Изобразить Рууд Биргера с вытянутым вверх задом было одним из высших достижений искусства Ангерера. Ему аплодировали. Затем снова все помянули покойного.


— За цитриста Беппи!

— За величайшего Верденфельского музыканта после Рихарда Штрауса!

Все чокнулись, в булочной было полно народу, здесь был священник, бургомистр заглянул ненадолго на маленькую кружку пива, Харригль, конечно, тоже был здесь, старший преподаватель Ронге купила себе булочки Highway-to-hell (в форме маленькой цитры), слесарь Большой тоже был здесь; а аптекарша, магазин которой находился напротив, закричала:

— Это была очень хорошая надгробная речь, господин священник. Такая положительная и духовно возвышенная, как никогда. Честно вам скажу — такую прекрасную проповедь я от вас никогда не слышала!

Священник кисло-сладко улыбнулся.

— Если честно признаться, — сказал он, — проповедь писал не я, а полицейский психолог.

— Ах, очень жаль, господин священник.

— Кстати, о психологе, — сказал капитан пожарной команды, — а где собственно Манфред?

— Да, я уже не видел его несколько дней.

— Может, у него большая очередь в его практике?

Все прыскали от смеха. Знали, что у Манфреда Пенка в его вновь открытом кабинете медитации по прошествии уже больше одного года вообще не было ни одного клиента. Даже расставшаяся по-доброму супружеская пара не завернула к нему, ни один наивный глупец, имевший проблемы в отношениях, или упрямый спорщик не обратился к нему за профессиональной помощью. (И это было неудивительно: на этих широтах все запутанные дела решались в своих четырех стенах, здесь держали занавески задернутыми и не ходили по домам со своими проблемами.) Все знали, что Пенк никогда не был специалистом по конфликтным ситуациям, консультантом по вопросам катастроф или психологом бундесвера, как он всегда рассказывал. Каждому в кондитерской и в городке было ясно, что он никогда ничего не улаживал. Его принимали — О великодушная Бавария! — как симпатичного фантазера, какие встречаются в каждом городе. Каждый знал, что он зарабатывал себе на жизнь тем, что помогал то одному, то другому крестьянину в хлеву или какой-нибудь хозяйке на кухне.

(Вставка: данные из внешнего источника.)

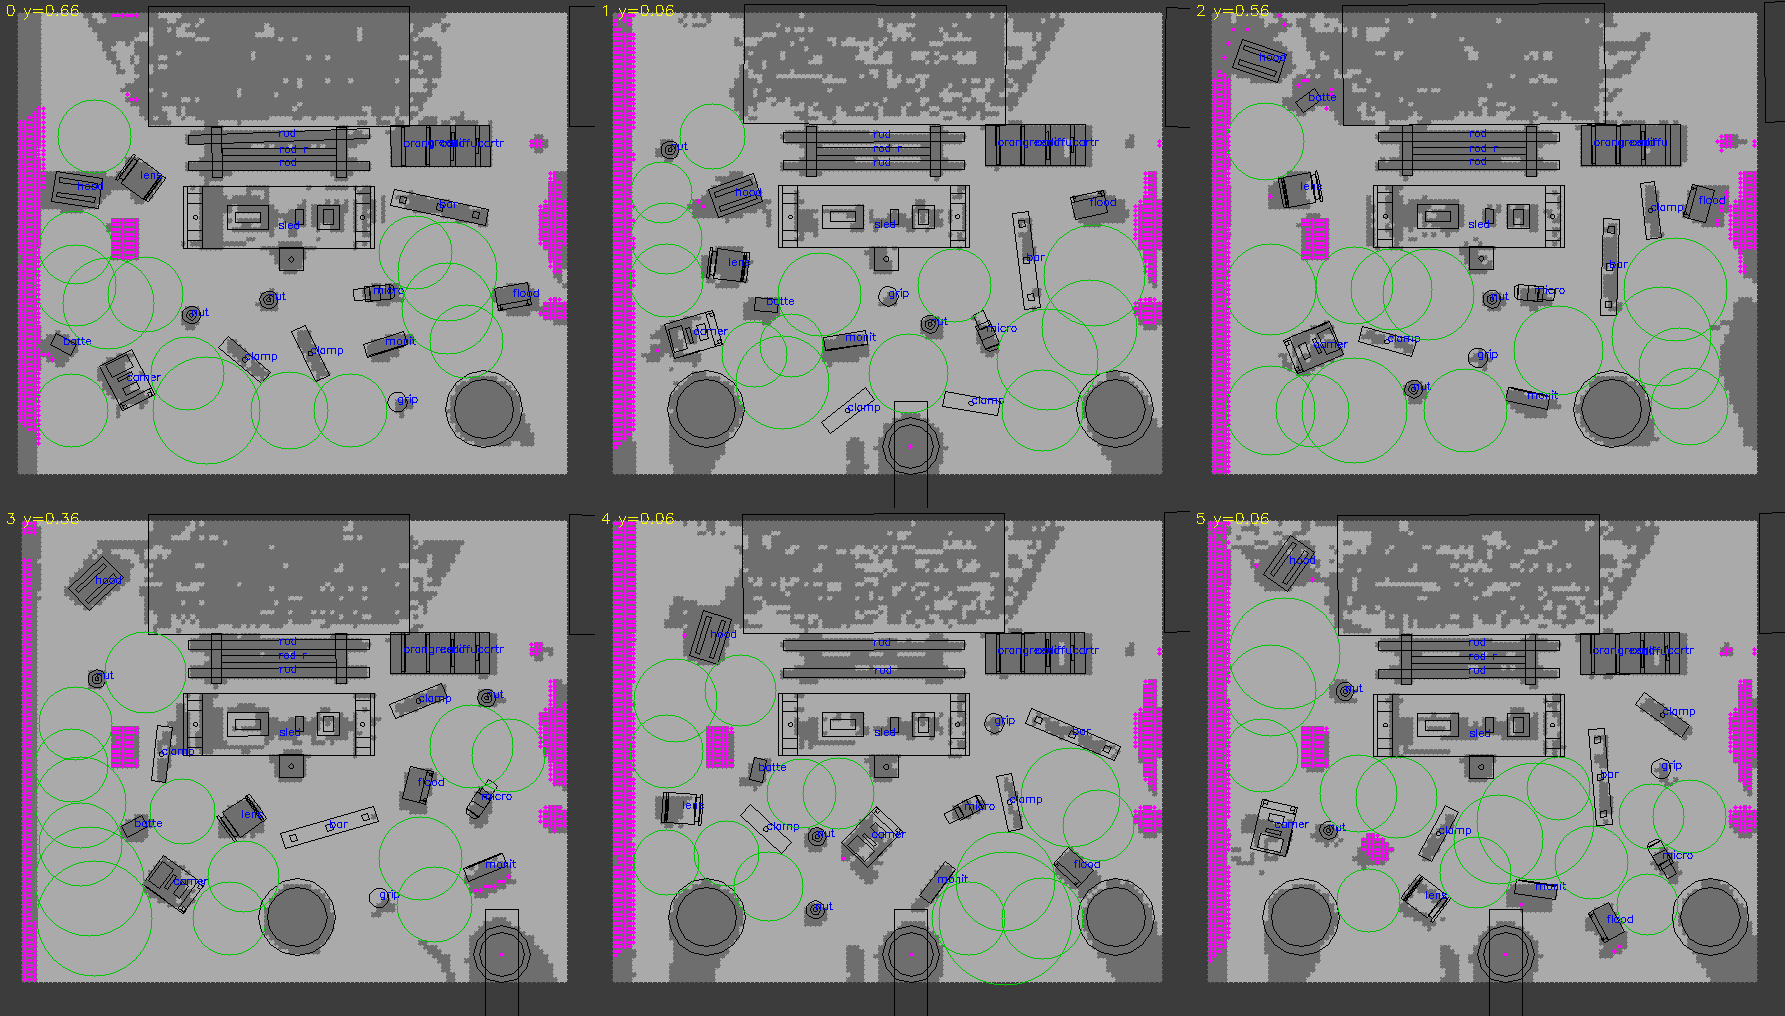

Но в данный момент Манфред Пенк находился в штрафном изоляторе маленькой австрийской жандармерии сразу же после границы. Он показал на стену перед собой. Комиссар Еннервайн — помогите мне! — можно было прочесть там четко и драматично. Потом он медленно повернулся. Он был небрит, у него были круги под глазами и растрепанные волосы. Пенк выглядел плохо.

— Что ты делаешь здесь? — спросила Мария растерянно.

— Вы знаете этого человека? — спросил Еннервайн.

— Да, конечно. Это мой сокурсник. Я знала, что его забросило в курортный город. Но я не знала, что… — Она обратилась непосредственно к Пенку. — Скажи-ка, ты в своем уме! Ты заставляешь нас мчаться сюда, в то время как мы…

— Мария, возьмите себя в руки!

— Но это ведь правда! У нас в данный момент много других дел, чем заниматься этим чокнутым!

— Прошу, господин комиссар! — закричал Пенк. — Помогите мне! Кто-то преследует меня. Я в большой опасности. Я играл с огнем, но сейчас не могу его погасить.

— Почему это вы в большой опасности? — спросил Еннервайн спокойно. — Вы здесь в участке дали пощечину полицейскому. Почему?

— Меня не воспринимают всерьез!

— Какое вы имеете отношение к покушениям?

— Прямое! — кричал Пенк. — Прямое! Прямое! Я могу вам все доказать! Поэтому я и просил позвать вас.

— Так, он просил нас позвать, — иронизировала Мария. — Как милостиво с его стороны!

— К покушению на цитриста я не имею никакого отношения. Я не тот человек, который совершает убийства. Но сейчас это случилось, поймите! Женщина мне угрожала…

Еннервайн терял терпение. Он резко выдохнул и сделал взволнованное движение рукой.

— Знаете, сейчас все это звучит как-то слишком запутанно. Сначала вы отрицаете то, что вы совершили убийство. Но в следующий момент вы говорите, что вы его совершили…

— Женщина-азиатка…

Мгновенно Еннервайн и Мария насторожились.

— Она лежит у меня в квартире на полу. Она мертва. Я несу за это ответственность. Но есть подстрекатели. Китайская мафия. Защитите меня, комиссар!

— Китайская мафия, ага. Знаете что, — сказал Еннервайн, — только по старой дружбе с фрау Шмальфус. Давайте все трое поедем сейчас на вашу квартиру, господин Пенк. И если эта история окажется выдумкой, то вам это даром не пройдет! Тогда вам придется отвечать за препятствие расследованию. Параграф 258 УК.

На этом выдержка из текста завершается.